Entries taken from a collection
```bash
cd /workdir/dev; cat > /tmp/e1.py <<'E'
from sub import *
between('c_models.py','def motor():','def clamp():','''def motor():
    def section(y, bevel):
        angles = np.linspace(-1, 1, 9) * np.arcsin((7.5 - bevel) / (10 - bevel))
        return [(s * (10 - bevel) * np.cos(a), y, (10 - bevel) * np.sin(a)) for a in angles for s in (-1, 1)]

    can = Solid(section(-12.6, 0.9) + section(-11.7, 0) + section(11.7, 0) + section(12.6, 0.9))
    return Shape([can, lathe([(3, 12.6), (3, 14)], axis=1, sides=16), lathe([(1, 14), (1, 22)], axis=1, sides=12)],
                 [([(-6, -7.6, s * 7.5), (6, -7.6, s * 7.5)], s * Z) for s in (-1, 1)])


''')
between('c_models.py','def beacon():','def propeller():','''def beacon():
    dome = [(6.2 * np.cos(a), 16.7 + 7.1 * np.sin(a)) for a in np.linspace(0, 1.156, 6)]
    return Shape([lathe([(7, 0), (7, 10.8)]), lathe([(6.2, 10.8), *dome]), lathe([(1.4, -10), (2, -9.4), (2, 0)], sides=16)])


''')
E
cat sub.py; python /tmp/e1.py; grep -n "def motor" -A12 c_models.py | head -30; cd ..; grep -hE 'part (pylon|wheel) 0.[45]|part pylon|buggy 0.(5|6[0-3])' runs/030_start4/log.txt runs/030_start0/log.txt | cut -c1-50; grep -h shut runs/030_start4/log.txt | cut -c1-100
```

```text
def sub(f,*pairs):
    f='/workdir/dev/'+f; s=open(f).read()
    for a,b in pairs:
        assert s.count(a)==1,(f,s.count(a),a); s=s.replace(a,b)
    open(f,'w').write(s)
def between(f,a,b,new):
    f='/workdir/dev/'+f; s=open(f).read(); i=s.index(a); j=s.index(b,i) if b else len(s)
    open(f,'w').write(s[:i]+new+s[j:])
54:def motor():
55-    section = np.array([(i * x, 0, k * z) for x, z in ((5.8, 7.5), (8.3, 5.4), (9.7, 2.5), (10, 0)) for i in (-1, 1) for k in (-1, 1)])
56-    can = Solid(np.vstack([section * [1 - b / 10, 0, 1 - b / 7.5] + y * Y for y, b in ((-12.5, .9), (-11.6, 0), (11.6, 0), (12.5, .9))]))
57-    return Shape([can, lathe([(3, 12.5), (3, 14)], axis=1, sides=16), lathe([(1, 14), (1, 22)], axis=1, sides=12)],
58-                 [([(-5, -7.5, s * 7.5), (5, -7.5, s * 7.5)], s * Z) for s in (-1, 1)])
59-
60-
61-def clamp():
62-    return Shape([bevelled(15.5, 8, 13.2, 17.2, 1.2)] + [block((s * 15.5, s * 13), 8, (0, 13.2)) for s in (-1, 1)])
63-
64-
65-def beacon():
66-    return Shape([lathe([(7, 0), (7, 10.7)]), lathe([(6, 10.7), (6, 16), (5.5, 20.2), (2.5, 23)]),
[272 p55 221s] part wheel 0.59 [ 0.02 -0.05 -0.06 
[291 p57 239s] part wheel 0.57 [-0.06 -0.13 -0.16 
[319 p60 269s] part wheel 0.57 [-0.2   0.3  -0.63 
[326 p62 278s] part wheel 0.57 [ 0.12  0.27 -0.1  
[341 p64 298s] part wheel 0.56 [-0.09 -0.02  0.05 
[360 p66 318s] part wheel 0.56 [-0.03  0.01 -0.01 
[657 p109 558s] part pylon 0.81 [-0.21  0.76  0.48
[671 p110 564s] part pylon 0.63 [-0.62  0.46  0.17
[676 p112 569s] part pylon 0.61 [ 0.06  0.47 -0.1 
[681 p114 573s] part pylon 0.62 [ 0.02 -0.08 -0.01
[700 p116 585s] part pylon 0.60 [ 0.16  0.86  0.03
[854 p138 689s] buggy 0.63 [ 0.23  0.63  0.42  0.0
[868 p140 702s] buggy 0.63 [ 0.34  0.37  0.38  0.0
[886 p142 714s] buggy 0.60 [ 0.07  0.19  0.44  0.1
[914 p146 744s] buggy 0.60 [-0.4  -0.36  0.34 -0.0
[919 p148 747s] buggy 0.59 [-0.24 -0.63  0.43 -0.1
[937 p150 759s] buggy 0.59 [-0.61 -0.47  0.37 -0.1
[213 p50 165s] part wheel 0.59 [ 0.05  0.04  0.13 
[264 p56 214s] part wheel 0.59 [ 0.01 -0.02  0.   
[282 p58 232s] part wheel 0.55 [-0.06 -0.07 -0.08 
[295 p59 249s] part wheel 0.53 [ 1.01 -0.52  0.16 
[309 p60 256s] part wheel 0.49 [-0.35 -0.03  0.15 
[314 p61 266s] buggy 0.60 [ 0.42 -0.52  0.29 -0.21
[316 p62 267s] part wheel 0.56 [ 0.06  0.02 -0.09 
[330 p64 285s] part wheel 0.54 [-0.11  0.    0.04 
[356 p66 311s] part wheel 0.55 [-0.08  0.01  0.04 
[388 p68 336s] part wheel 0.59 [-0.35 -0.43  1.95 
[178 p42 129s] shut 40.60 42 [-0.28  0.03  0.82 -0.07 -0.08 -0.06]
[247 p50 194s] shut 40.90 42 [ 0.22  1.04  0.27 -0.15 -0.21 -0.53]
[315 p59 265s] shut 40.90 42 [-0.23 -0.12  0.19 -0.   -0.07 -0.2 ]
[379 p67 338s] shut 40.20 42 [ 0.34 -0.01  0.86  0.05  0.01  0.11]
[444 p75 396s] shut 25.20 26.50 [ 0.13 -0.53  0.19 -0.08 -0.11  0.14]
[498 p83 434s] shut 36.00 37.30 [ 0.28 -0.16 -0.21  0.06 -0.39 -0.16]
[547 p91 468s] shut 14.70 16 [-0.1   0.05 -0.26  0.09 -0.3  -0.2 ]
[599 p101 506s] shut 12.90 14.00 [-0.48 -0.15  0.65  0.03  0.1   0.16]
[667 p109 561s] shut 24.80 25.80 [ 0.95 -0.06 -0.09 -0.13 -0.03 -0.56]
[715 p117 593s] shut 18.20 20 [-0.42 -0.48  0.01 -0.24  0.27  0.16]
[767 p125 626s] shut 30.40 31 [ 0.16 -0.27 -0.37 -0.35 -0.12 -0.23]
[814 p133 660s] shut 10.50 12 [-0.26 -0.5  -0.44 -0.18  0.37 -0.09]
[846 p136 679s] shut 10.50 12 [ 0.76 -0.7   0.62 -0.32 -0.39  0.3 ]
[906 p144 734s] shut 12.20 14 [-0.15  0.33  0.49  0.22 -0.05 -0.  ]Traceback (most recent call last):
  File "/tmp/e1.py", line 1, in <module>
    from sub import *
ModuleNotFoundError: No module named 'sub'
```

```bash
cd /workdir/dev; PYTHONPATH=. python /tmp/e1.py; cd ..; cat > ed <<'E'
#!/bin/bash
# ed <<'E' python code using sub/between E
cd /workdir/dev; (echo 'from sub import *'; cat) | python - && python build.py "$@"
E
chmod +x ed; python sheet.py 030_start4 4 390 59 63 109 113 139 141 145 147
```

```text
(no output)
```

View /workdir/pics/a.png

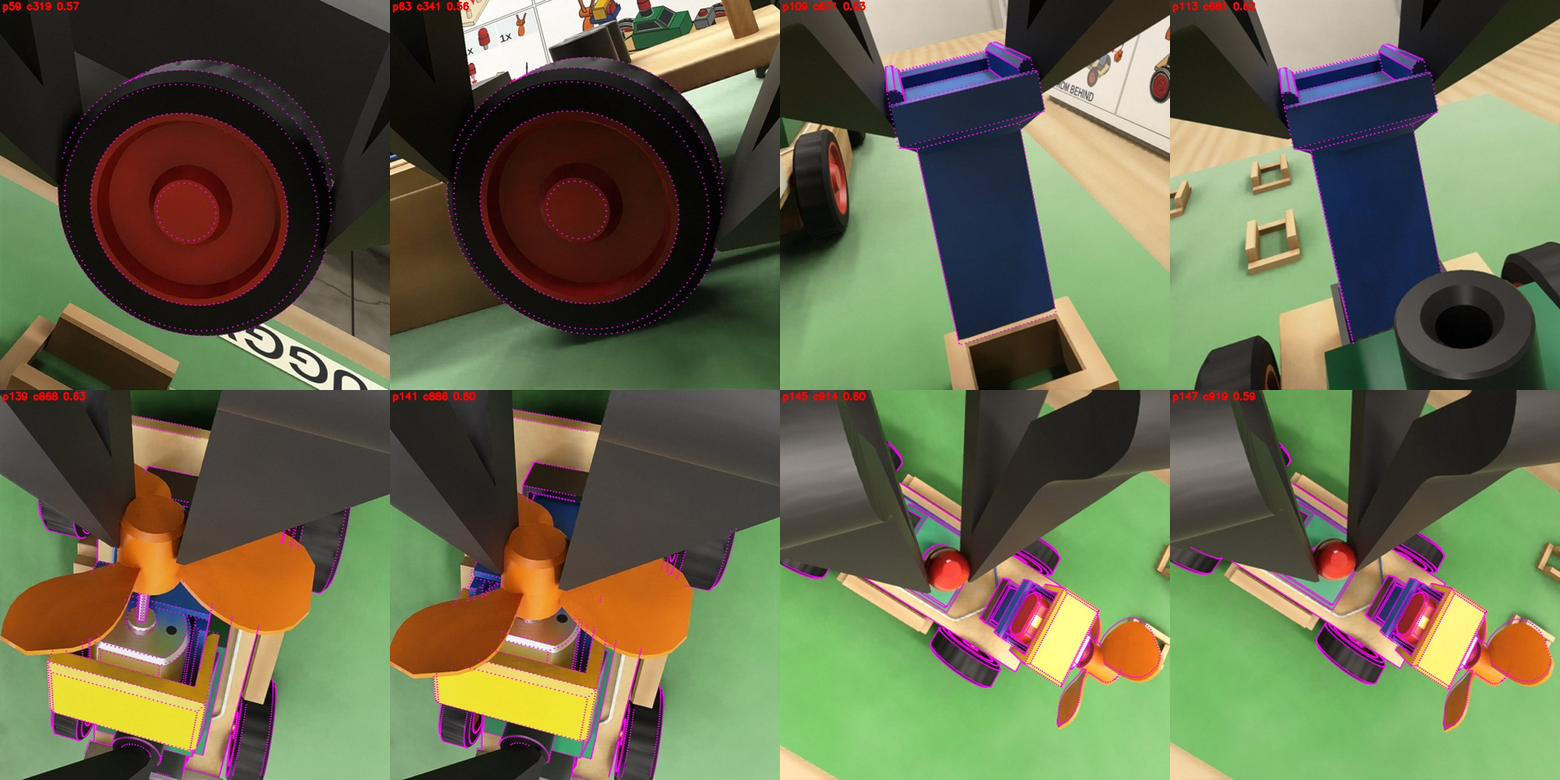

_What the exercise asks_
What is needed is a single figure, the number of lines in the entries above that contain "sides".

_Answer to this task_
3